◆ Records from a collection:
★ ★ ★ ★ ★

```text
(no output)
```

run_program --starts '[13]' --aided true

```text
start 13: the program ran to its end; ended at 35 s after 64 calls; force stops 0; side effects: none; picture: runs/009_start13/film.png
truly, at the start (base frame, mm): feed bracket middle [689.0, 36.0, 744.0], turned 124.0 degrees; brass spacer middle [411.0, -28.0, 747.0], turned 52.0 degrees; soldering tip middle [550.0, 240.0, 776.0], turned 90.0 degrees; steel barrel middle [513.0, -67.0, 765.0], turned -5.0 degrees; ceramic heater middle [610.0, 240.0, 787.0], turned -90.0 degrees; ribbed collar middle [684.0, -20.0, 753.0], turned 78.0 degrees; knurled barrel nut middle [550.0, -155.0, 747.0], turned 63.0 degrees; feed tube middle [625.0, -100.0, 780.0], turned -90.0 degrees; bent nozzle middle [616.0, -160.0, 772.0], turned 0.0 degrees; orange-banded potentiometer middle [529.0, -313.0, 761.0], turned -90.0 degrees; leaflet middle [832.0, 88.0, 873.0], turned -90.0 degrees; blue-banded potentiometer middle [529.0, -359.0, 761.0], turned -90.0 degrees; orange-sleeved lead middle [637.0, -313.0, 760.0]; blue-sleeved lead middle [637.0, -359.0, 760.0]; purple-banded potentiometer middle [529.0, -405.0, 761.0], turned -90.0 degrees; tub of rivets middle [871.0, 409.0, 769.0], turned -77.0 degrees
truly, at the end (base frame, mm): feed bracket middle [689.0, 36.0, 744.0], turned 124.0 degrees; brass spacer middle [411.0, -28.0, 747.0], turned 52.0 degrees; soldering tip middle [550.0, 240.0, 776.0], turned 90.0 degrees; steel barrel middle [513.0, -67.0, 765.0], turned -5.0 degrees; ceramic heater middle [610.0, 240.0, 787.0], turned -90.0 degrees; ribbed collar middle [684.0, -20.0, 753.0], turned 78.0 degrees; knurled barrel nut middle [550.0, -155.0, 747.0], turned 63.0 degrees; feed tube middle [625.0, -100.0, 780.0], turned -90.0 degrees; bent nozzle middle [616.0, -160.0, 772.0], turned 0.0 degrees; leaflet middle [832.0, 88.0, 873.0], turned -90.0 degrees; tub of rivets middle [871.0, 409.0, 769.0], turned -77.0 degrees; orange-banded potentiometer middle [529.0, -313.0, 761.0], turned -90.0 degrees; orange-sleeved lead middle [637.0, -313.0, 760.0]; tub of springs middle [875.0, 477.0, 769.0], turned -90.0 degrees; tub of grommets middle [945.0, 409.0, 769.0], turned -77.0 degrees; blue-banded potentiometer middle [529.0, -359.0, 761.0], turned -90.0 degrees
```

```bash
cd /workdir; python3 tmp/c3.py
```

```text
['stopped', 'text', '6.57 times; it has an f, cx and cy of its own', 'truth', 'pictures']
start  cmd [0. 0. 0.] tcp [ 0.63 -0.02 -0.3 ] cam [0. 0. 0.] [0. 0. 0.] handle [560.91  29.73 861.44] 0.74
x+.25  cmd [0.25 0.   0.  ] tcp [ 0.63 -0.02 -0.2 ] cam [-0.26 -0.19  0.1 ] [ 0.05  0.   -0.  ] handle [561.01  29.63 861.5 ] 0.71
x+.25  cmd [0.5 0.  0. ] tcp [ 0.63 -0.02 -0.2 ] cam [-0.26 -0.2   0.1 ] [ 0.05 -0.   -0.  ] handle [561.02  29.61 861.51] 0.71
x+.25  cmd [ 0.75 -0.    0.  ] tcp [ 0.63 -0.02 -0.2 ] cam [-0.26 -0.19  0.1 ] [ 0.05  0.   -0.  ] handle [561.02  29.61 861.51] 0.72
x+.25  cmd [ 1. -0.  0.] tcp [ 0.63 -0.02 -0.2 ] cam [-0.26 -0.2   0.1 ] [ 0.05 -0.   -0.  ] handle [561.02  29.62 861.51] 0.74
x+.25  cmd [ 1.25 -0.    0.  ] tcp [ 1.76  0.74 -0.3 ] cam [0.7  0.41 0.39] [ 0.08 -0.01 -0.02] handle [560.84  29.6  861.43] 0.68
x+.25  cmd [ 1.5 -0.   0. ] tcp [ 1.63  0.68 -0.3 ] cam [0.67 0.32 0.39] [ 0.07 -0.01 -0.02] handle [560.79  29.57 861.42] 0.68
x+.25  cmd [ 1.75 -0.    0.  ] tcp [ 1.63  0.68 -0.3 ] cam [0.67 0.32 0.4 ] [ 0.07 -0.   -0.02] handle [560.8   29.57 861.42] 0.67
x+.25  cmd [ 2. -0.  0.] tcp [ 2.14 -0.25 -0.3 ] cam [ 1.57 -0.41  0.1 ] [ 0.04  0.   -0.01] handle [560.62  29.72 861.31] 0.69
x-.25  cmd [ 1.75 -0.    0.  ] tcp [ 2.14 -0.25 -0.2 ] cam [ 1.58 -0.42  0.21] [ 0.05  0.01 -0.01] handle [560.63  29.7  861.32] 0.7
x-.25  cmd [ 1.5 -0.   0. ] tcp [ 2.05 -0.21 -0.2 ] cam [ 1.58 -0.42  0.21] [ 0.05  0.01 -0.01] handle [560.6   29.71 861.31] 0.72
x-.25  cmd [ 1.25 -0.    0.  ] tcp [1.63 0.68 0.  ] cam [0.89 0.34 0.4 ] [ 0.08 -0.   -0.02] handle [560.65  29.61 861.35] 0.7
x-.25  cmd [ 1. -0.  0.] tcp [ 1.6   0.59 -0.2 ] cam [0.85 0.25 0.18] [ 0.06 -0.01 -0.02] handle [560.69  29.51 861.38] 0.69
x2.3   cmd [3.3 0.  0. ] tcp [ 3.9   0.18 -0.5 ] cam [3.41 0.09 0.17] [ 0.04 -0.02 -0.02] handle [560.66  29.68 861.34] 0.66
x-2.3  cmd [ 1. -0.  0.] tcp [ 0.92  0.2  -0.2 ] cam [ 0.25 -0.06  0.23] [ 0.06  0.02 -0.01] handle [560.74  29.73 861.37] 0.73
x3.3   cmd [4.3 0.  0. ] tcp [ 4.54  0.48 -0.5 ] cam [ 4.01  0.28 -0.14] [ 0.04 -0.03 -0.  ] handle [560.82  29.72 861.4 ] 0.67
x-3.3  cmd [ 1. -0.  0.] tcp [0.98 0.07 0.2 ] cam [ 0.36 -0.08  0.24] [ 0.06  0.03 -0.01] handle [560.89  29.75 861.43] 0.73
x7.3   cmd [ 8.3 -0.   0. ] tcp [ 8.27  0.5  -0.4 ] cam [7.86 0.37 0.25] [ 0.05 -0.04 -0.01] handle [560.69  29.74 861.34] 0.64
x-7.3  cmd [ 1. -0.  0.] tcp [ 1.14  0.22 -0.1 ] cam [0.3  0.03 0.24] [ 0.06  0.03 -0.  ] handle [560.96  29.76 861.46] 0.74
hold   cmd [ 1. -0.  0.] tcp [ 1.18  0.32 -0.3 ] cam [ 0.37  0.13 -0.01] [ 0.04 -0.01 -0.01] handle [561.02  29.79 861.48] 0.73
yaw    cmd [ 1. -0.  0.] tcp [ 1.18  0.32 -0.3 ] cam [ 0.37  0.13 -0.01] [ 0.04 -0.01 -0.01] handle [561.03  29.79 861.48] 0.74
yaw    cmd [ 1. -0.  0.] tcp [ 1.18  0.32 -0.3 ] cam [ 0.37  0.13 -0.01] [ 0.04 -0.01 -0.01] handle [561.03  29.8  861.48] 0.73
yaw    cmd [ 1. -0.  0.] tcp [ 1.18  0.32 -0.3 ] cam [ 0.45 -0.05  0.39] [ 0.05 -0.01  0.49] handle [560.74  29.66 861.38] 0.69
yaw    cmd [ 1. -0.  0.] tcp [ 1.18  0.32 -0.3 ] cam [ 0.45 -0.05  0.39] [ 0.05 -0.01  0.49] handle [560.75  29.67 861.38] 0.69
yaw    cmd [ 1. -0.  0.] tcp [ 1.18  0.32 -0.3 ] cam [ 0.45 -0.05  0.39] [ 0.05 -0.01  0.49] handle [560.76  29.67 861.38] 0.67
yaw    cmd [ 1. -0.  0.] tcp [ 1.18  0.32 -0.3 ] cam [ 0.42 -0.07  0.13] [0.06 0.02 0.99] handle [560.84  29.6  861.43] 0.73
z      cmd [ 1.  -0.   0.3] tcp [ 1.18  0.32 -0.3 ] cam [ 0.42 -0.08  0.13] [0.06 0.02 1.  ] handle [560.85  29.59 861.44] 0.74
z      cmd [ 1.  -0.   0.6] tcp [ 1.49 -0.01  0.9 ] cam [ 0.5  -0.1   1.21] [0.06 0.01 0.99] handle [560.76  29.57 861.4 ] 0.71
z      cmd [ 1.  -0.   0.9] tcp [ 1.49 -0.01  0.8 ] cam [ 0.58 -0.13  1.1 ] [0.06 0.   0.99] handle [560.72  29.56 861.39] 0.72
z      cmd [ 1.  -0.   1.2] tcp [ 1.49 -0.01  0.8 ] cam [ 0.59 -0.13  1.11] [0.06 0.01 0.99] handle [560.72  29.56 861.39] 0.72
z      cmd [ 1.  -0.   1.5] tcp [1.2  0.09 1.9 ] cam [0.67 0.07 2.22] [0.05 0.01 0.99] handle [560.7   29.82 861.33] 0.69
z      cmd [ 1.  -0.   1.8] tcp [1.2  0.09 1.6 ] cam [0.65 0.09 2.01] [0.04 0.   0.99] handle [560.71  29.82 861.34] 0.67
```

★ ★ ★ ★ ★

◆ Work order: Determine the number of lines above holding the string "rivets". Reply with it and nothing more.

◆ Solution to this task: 2